Lost Things & Forgotten Places: Season 1, Episode 4



Note: this is a particularly grisly episode. Possibly the most extreme thing I've written yet in terms of body horror.


Whole-season content warnings here.


Additional warnings for this episode for: extreme body horror, mutilation, scarification, torture, imprisonment.


All that said - thanks for reading, and I hope you enjoy it!


Lauren hadn’t given much thought to how the Unrotted lived, before Tobey and his sister showed up in her kitchen: where they slept and sheltered, how they fed themselves, what occupied the waking hours they didn’t spent stalking and killing survivors for pleasure. If someone had asked her - if there’d been someone to ask her - she’d probably have told them: like animals. Not pack hunters, but lone predators, jaguars or polar bears, roaming what was left of their towns and cities in search of healthy living bodies to destroy; always moving, never stopping.


She hadn’t expected community. Communality, even.


But the dozens of Unrotted that confronted her now, through the barred and blood-spattered upper windows of the old public library not a mile from Lauren’s apartment block… they were undeniably living together. Sharing space, co-existing, like the people they’d been before.


Maybe not exactly like they’d been before, she corrected herself: the manner of their sleeping, stretched out as they were haphazardly across one another on the library’s scratched and heavily blood-stained parquet flooring - juxtaposed with the piles of torn-up books and discarded food, clumps of hair and blackened jellylike coils of what Lauren suspected were human entrails that surrounded them as they slept - reminded her less of human dormitories and more of the cave habitats of an earlier species of hominid. Nor could she imagine what they wore would’ve flown in the offices and coffee shops they must have frequented in the old world.
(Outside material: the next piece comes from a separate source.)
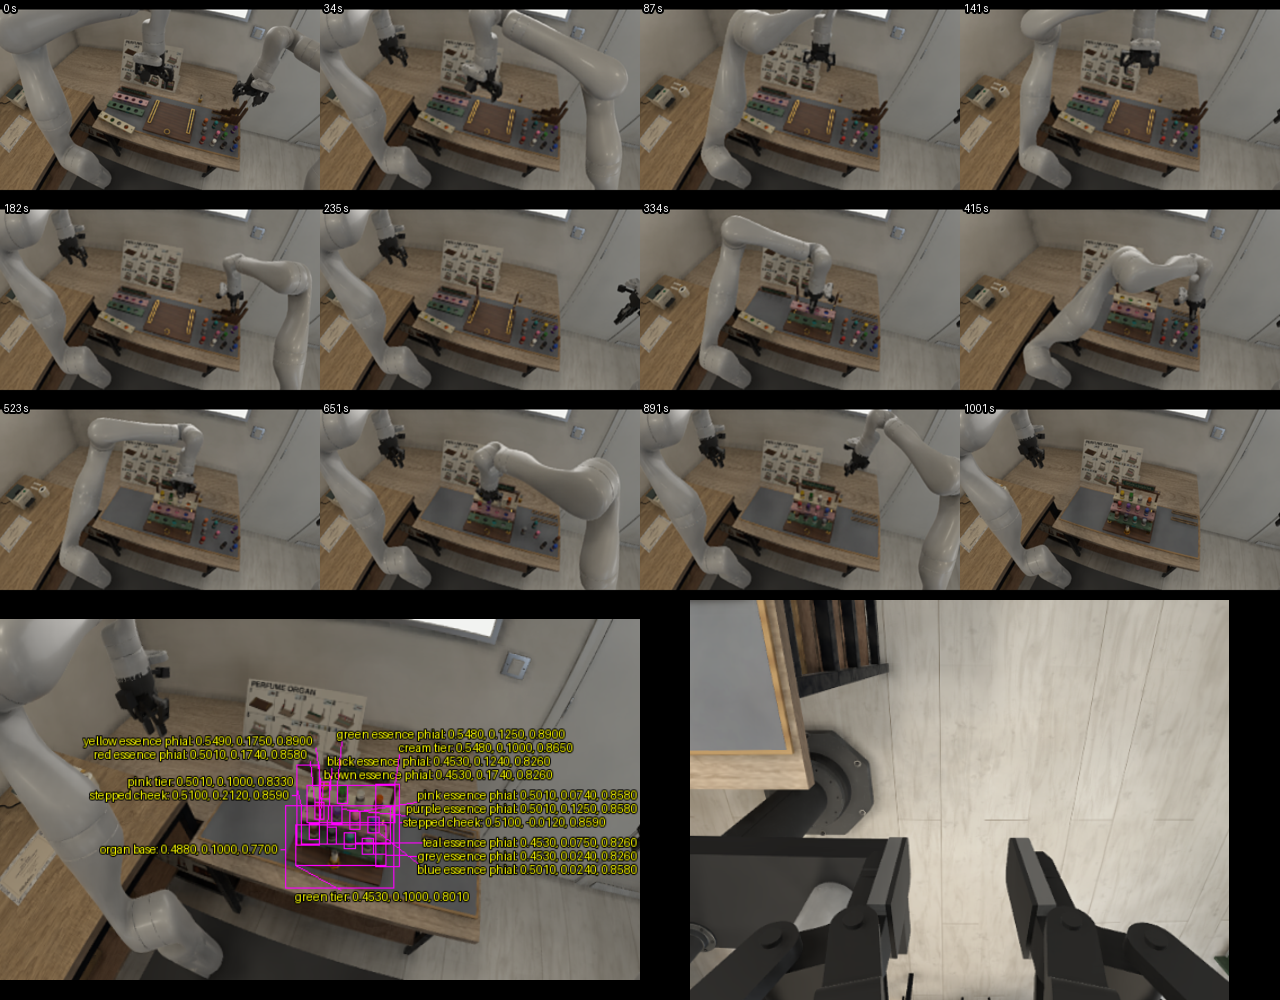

Much of their flesh - or at least what Lauren was in no doubt they’d once have thought of as their intimate flesh - was visible: breasts and genitalia, stomachs and asses of every size, shape and age uncovered, draped here and there in residual slivers of cotton and wool and polyester so rigid with dried blood and dirt they might as well have been chipboard. But though none of them were in the strictest sense dressed, they were certainly branded; so elaborately and so gruesomely marked that even she found it hard to look right at them.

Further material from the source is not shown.